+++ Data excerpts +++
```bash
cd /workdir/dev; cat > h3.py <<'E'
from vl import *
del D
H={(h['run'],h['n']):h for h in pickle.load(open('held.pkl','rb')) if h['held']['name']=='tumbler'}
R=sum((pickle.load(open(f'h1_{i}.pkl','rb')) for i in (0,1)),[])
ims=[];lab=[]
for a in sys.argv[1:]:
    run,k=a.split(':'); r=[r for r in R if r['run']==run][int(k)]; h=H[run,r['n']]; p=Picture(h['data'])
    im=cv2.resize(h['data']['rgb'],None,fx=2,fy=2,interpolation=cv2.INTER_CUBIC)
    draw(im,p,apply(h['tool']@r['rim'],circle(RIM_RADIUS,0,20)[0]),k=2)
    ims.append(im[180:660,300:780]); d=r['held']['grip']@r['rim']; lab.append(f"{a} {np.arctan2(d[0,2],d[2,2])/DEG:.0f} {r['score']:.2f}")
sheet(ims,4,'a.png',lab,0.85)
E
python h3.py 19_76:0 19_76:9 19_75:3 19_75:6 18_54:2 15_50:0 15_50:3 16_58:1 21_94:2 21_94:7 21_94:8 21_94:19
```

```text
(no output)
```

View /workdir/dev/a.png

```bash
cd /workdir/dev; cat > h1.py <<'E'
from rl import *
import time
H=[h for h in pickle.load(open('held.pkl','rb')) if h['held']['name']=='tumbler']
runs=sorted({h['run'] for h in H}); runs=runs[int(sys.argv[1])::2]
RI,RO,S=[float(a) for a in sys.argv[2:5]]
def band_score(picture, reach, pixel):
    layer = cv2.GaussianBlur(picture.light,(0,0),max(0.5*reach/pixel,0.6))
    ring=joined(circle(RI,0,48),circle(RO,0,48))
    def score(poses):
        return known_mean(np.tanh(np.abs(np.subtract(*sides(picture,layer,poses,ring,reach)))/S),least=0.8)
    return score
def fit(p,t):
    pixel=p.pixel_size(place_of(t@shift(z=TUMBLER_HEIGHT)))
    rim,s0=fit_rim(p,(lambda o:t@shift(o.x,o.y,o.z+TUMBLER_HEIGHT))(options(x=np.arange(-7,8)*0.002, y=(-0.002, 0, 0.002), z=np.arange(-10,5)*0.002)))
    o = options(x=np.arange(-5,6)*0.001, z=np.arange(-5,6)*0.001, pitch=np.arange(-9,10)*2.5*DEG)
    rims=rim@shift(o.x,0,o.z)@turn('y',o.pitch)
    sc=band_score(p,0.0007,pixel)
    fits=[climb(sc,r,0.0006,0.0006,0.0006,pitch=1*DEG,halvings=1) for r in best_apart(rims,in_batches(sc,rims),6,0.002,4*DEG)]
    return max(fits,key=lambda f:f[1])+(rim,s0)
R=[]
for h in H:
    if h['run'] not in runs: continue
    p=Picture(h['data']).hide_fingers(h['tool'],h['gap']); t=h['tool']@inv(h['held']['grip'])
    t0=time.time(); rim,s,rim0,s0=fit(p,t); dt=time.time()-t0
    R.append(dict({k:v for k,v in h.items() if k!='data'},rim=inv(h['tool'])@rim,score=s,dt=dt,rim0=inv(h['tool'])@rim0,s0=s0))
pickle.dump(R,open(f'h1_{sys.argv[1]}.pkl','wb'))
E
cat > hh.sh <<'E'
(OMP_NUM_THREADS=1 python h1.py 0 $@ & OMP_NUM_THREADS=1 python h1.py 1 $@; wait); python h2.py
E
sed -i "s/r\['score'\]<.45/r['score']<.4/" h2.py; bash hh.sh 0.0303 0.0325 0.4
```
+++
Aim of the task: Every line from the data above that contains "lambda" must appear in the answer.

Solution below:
    rim,s0=fit_rim(p,(lambda o:t@shift(o.x,o.y,o.z+TUMBLER_HEIGHT))(options(x=np.arange(-7,8)*0.002, y=(-0.002, 0, 0.002), z=np.arange(-10,5)*0.002)))
    return max(fits,key=lambda f:f[1])+(rim,s0)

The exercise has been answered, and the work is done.